The exercise from my schoolbook asks us to normalize a relation to 2NF and then to 3NF.
R (ABCDEF)
F = {AD->FE, BC->E, FEA->D, AC->DE, F->E, BD->A, F->C, ABC->AEF, B->F}
Following the book, I minimized the functional dependencies to
F = {AD->F, AC->D, BD->A, F->E, F->C, B->F}
Now we can find the keys:
{AB} and {BD}
Next,
B->F
breaks 2NF, since a non-key attribute depends on a part of a key. So we divide our relation into two new tables:
R1 (BFEC) and R2 (ABD)
Here I get lost. Those new tables need to inherit the functional dependencies, so I did this:
F1 = {F->E, F->C, B->F} and F2 = {BD->A}
I was trying to base which relation gets which dependency on the attributes and pairing them together. However, that leaves two functional dependencies from the original set:
AD->F, AC->D
How do I figure out the new functional dependencies for each new table that I create in the process of normalization?
Suppose we want to losslessly decompose so that an FD (functional dependency) that holds in an original relation also holds in one of the components and so holds in their join. We can do this using the FD's attributes for one component while getting another component by dropping the determined attributes from the original, as long as the components share the attributes of a CK (candidate key) of one of them. You will have been told that that is so. Here for problematic FD B -> F that suggests decomposition {ABCDE} & {BF}, since common attribute set {B} is a CK of the latter.
So we need to "divide" our relation into two new tables : R1 = (BFEC) and R2 = (ABD)
That is not a lossless decomposition given these FDs, and it's not clear why you think it is. (The shared columns {B} don't include a CK of one of those components.)
(The term is not "divide", it is "decompose". It's not clear why instead of using the right term you used a different term that doesn't mean that, while even using scare quotes to show that you know it doesn't mean that, while not even saying what you do mean by it.)
You can't just take the subset of FDs in a cover that hold in a component as a cover for the component. You need to see which of all the original FDs that hold have the component's attributes & so hold in the component. Why? A cover is a set of FDs that imply all the FDs that hold & no others. There might be a FD holding in the component that isn't in the cover but is implied by sets of FDs that are. If all those sets include FDs whose attributes aren't in the component then that FD won't be implied by the subset of FDs of the cover that have attributes in the component. So that subset won't be a cover for the component.
Decomposing by splitting off some FD as described above might mean that some non-trivial FD that holds in the original doesn't have all its attributes in either component and so doesn't hold in them. (Notice also that the FDs that hold include all the ones implied by the listed ones, given by Armstrong's axioms, not just the listed ones.) Then although we would have a lossless decomposition, we couldn't check that the latter FD holds in the join of the components by checking that it holds in the components. This is called not preserving that FD. But it turns out that we can always normalize to 3NF while preserving FDs. That is why we don't normalize to a NF (normal form) by going through lower NFs or by randomly picking FDs, but instead use an algorithm specially designed to get to that NF while preserving FDs.

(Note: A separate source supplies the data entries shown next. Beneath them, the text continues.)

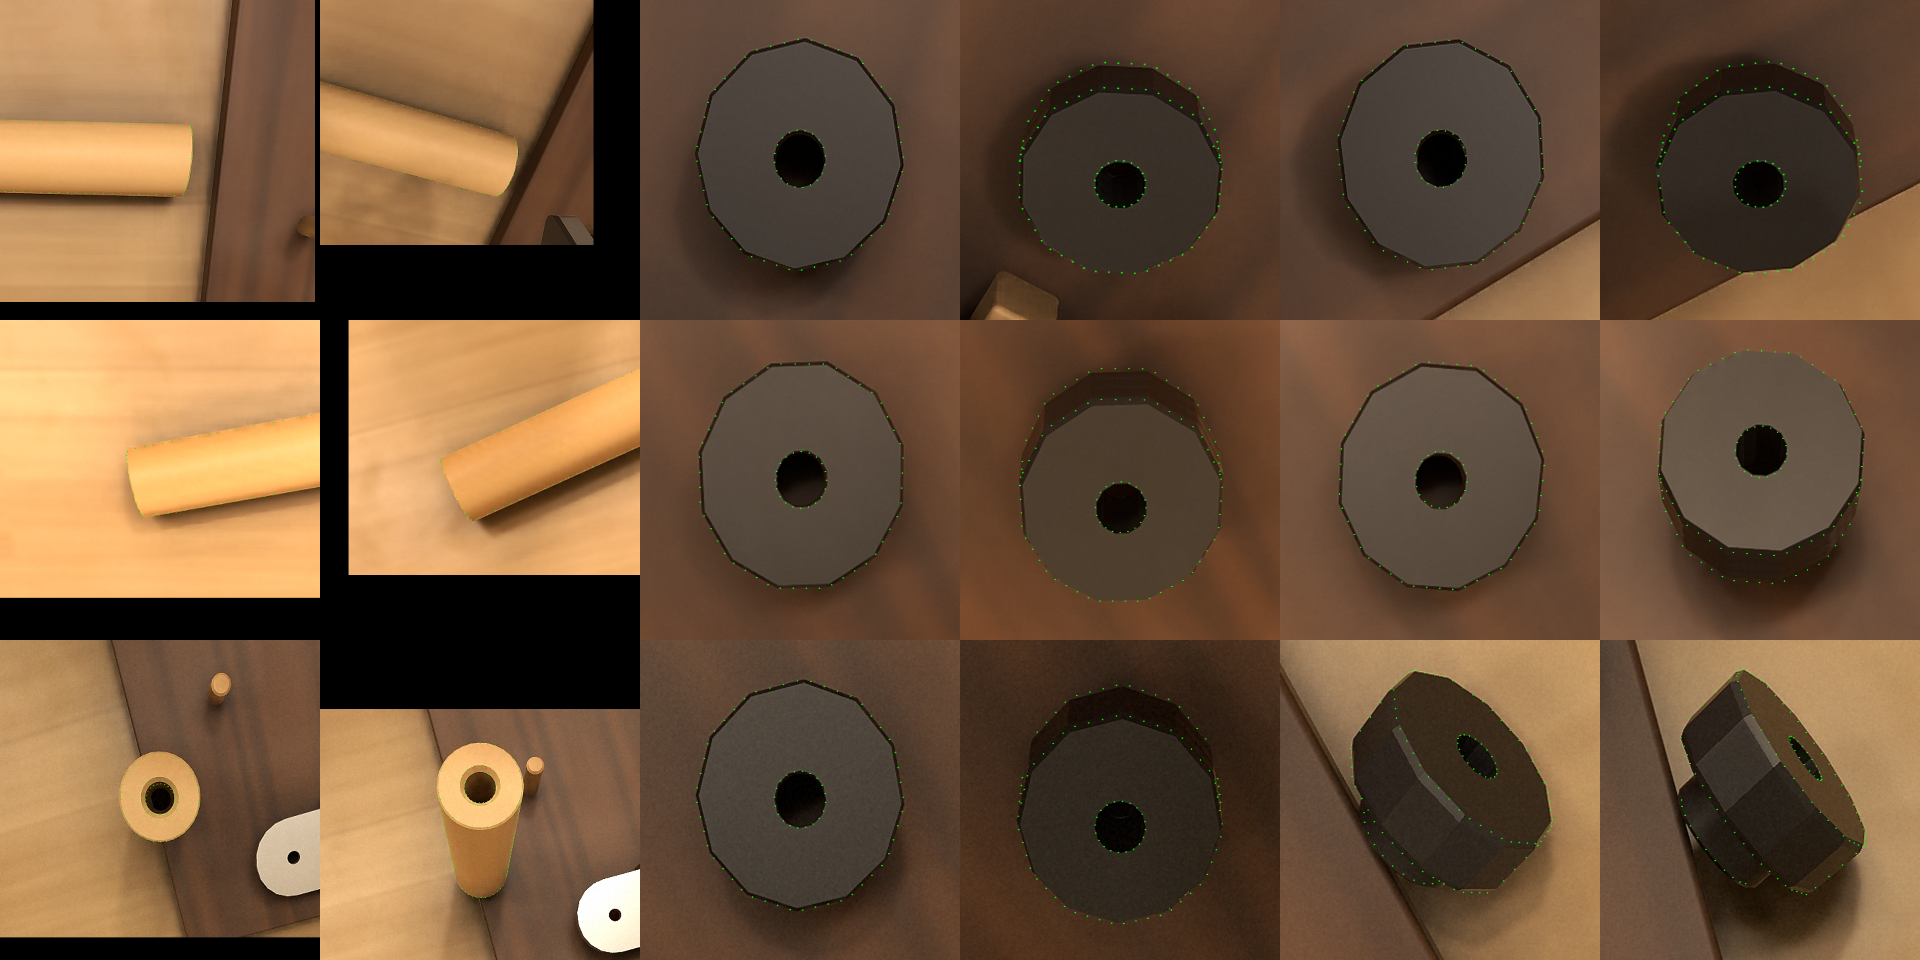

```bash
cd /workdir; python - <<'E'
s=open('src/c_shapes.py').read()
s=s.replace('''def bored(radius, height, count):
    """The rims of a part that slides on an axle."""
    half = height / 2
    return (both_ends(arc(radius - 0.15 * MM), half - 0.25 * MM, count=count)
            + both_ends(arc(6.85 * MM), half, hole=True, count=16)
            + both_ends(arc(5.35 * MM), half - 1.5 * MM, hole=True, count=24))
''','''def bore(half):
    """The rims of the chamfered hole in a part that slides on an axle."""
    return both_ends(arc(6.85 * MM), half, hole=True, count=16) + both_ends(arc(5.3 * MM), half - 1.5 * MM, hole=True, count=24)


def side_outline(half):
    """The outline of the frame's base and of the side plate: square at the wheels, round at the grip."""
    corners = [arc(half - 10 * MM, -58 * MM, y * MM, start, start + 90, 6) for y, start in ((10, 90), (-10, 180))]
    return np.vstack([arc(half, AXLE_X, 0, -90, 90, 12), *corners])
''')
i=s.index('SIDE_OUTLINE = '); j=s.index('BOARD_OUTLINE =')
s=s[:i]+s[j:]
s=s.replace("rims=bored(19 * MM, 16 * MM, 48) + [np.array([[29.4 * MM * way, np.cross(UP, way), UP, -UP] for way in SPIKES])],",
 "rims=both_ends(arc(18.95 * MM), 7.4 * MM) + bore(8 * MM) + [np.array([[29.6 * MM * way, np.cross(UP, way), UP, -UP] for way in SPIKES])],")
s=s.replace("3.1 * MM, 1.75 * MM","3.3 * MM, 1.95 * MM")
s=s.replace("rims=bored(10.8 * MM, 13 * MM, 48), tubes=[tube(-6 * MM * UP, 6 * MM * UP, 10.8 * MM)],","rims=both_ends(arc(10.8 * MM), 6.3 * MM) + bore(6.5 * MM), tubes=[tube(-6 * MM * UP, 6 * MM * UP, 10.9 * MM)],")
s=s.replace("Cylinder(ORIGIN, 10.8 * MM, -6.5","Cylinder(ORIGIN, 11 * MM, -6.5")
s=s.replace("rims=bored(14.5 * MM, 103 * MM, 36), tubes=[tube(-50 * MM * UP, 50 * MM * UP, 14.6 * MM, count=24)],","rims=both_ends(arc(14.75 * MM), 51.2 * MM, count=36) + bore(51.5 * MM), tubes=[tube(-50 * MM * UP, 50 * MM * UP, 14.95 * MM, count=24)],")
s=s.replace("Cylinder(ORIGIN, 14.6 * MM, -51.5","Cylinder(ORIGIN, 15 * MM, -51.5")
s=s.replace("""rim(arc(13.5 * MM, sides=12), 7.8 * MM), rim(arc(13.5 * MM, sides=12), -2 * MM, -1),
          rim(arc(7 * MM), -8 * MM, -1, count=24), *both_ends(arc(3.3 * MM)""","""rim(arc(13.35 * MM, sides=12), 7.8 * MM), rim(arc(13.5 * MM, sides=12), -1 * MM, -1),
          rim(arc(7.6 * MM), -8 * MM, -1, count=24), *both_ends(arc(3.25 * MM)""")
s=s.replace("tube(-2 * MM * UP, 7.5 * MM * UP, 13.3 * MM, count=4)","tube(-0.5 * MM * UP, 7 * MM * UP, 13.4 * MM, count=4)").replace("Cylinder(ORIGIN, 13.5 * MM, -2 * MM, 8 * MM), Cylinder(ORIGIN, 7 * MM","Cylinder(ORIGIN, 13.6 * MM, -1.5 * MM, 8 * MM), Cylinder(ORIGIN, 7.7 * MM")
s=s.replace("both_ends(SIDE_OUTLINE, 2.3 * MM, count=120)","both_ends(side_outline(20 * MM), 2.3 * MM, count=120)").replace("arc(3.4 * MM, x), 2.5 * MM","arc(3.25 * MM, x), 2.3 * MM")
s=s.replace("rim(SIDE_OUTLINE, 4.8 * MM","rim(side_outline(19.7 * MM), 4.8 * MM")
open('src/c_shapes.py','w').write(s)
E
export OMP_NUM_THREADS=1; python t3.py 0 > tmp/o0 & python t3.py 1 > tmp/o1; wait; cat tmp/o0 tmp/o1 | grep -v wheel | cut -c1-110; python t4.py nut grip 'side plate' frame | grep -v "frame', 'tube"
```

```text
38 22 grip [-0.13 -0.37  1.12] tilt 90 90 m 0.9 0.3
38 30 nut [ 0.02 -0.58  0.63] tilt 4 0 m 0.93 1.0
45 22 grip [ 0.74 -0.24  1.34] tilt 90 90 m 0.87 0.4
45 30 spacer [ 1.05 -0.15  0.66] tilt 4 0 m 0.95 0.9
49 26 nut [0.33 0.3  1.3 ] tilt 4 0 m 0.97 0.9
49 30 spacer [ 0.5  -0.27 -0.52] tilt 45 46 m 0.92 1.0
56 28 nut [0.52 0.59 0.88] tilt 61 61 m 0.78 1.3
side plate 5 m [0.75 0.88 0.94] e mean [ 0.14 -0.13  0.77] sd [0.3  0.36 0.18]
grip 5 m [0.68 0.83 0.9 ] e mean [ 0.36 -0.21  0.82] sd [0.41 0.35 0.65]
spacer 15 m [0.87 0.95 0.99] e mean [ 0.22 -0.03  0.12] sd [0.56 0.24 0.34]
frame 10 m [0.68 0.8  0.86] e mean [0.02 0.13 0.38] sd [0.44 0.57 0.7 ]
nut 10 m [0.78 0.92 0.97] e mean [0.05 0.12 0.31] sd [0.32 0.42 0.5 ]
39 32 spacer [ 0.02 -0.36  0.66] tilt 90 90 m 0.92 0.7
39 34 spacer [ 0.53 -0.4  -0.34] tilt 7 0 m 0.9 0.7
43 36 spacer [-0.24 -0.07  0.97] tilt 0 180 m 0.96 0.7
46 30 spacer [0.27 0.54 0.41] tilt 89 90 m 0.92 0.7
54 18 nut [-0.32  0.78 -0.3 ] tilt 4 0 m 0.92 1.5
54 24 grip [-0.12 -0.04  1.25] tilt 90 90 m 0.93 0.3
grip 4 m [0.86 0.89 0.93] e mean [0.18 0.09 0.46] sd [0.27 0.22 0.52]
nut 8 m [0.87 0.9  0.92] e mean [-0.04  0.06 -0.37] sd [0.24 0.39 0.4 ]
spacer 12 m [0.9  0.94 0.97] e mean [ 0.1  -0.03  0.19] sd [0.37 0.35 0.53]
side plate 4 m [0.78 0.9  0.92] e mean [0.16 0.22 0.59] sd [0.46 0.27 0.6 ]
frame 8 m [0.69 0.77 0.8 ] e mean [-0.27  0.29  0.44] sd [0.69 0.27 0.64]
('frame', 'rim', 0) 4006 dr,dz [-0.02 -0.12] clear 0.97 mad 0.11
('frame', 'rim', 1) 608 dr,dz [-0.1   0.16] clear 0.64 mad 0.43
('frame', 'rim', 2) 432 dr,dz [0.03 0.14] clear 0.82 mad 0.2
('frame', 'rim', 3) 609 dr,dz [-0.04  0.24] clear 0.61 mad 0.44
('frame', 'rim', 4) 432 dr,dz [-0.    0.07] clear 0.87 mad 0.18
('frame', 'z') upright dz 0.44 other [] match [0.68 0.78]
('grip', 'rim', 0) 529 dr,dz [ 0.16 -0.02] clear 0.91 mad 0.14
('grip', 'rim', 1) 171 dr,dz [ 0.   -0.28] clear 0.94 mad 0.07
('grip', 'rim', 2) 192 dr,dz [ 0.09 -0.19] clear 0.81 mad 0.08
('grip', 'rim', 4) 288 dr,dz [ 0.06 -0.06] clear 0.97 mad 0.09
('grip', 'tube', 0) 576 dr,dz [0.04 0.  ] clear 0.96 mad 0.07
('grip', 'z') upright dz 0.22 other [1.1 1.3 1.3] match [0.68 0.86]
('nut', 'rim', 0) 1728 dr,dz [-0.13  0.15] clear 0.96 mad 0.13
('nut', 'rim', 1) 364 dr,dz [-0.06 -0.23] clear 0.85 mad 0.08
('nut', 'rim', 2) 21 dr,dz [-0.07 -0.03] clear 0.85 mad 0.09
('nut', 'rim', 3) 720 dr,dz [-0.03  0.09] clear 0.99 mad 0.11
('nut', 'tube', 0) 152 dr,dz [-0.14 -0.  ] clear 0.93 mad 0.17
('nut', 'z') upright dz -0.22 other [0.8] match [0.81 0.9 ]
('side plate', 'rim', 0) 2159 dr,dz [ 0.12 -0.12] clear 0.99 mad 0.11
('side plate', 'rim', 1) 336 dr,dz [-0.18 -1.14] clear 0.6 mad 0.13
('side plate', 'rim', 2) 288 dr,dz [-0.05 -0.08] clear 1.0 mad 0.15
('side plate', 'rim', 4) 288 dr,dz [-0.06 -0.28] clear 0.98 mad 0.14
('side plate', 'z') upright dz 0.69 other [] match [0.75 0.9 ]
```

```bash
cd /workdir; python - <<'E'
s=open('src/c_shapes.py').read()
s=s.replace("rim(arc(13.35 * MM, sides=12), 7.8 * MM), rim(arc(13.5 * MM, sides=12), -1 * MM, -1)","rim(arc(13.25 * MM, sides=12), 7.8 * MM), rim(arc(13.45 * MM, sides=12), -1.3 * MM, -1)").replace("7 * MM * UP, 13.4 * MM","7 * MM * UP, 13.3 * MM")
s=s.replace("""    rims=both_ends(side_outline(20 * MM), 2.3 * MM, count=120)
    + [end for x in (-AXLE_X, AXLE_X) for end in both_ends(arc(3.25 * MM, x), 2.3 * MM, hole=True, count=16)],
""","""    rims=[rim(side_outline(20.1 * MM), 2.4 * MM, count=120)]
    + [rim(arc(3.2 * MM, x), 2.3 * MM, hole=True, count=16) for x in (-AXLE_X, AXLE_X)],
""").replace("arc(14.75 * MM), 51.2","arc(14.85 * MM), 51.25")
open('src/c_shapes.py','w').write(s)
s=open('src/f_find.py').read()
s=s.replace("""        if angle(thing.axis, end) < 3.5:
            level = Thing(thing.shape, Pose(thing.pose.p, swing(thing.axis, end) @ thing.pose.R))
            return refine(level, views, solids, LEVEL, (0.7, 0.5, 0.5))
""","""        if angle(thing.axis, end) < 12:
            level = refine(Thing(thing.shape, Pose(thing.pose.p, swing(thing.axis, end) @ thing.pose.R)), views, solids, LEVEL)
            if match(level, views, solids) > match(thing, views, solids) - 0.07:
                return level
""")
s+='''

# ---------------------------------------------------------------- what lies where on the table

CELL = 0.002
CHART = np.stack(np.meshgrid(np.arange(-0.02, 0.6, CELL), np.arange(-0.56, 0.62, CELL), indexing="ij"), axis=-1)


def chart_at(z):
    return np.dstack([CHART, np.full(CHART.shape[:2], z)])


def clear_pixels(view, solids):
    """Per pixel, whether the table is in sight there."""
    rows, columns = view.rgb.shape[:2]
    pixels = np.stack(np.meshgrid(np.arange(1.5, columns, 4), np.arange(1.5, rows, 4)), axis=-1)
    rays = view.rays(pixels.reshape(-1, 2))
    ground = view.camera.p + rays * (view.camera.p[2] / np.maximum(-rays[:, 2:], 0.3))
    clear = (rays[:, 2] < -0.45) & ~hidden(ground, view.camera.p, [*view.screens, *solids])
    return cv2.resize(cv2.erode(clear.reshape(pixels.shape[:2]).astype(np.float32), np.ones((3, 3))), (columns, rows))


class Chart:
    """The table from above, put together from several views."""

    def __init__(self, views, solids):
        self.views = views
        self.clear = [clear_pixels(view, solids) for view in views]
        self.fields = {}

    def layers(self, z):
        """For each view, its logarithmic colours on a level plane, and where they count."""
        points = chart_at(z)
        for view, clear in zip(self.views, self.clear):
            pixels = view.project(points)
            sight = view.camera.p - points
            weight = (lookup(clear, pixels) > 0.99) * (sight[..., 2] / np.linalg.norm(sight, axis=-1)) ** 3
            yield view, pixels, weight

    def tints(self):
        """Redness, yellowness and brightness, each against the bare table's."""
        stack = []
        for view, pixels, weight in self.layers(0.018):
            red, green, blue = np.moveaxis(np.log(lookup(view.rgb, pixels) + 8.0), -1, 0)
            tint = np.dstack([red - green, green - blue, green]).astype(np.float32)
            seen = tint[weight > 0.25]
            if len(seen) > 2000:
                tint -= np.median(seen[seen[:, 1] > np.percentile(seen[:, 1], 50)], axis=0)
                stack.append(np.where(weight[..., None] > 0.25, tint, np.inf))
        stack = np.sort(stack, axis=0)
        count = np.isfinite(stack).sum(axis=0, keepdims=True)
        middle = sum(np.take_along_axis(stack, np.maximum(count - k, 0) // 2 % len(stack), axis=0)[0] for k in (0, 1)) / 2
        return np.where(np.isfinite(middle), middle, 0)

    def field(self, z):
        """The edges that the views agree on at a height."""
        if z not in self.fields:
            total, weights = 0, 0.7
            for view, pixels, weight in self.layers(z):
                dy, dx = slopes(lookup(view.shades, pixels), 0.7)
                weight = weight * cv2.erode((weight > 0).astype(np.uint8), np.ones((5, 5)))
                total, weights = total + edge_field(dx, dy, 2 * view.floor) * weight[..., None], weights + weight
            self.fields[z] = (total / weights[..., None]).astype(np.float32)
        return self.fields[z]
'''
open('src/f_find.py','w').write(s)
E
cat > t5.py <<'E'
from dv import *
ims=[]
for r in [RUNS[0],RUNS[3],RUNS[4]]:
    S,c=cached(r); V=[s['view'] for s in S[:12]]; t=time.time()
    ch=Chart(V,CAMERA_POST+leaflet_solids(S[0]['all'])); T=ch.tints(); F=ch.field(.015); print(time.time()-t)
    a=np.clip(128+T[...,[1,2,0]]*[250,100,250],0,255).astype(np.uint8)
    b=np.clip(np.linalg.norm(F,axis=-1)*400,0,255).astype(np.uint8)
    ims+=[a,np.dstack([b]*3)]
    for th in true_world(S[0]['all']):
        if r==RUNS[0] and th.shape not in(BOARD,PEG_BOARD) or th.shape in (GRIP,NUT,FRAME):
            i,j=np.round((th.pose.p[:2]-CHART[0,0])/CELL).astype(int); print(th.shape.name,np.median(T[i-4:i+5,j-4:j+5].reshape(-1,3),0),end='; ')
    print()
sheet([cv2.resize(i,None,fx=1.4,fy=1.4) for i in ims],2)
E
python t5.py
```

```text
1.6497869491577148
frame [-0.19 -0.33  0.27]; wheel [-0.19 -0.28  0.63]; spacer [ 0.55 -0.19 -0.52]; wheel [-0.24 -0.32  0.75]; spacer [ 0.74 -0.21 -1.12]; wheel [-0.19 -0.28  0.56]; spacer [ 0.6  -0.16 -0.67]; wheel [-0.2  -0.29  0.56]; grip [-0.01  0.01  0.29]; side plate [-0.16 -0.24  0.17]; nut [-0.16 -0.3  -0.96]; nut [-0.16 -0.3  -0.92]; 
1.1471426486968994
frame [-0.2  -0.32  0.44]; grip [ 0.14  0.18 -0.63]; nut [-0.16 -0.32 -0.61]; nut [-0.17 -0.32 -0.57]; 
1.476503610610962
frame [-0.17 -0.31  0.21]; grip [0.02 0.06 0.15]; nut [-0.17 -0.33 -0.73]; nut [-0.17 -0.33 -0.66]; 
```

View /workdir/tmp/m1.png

Find & follow an information modelling & relational database textbook. (Dozens are free online, also academic slides & courses.)
Here is Bernstein's FD-preserving 3NF "synthesis" algorithm from some slides by Ullman:
Given: a relation R and a cover F for the FDs that hold in R
- Find C, a canonical cover for F
- For each FD X -> Y in C, create a relation with schema XY
- Eliminate a relation if its schema is a subset of another
- If none of the schemas created so far contains a CK of R, add a relation schema containing a CK of R
Since this preserves FDs & 3NF implies 2NF, its output is also a 2NF schema with FDs preserved. (Its output is actually in EKNF, slightly stronger that 3NF.)